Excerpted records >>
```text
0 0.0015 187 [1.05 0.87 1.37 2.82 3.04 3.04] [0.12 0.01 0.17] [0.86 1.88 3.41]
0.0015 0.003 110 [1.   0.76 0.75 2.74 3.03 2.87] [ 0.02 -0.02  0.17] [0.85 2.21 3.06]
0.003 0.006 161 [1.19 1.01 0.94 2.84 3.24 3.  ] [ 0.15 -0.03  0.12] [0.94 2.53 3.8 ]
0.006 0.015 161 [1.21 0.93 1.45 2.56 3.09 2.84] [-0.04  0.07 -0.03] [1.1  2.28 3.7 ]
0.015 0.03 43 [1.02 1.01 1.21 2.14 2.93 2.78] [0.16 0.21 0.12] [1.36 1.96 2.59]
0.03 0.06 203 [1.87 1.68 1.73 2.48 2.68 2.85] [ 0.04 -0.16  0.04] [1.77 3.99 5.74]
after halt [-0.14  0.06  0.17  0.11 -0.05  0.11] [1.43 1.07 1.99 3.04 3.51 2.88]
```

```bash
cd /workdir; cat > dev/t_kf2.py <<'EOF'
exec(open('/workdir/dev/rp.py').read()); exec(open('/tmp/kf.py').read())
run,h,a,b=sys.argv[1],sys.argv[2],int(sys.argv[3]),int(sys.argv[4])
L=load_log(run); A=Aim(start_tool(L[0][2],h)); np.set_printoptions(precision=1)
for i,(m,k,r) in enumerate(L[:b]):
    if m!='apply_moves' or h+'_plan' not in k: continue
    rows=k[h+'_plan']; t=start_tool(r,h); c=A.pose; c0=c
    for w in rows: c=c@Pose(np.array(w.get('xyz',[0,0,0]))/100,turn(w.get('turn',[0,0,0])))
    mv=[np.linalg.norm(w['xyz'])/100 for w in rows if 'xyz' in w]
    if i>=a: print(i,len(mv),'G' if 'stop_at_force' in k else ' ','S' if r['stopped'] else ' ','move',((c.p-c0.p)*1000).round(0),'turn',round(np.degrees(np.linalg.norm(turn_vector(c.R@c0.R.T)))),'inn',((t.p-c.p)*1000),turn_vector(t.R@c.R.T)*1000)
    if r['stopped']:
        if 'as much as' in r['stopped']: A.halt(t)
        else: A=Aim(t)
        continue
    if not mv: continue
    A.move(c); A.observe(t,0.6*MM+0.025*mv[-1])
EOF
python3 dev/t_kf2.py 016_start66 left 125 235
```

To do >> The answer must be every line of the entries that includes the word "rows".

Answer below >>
    rows=k[h+'_plan']; t=start_tool(r,h); c=A.pose; c0=c
    for w in rows: c=c@Pose(np.array(w.get('xyz',[0,0,0]))/100,turn(w.get('turn',[0,0,0])))
    mv=[np.linalg.norm(w['xyz'])/100 for w in rows if 'xyz' in w]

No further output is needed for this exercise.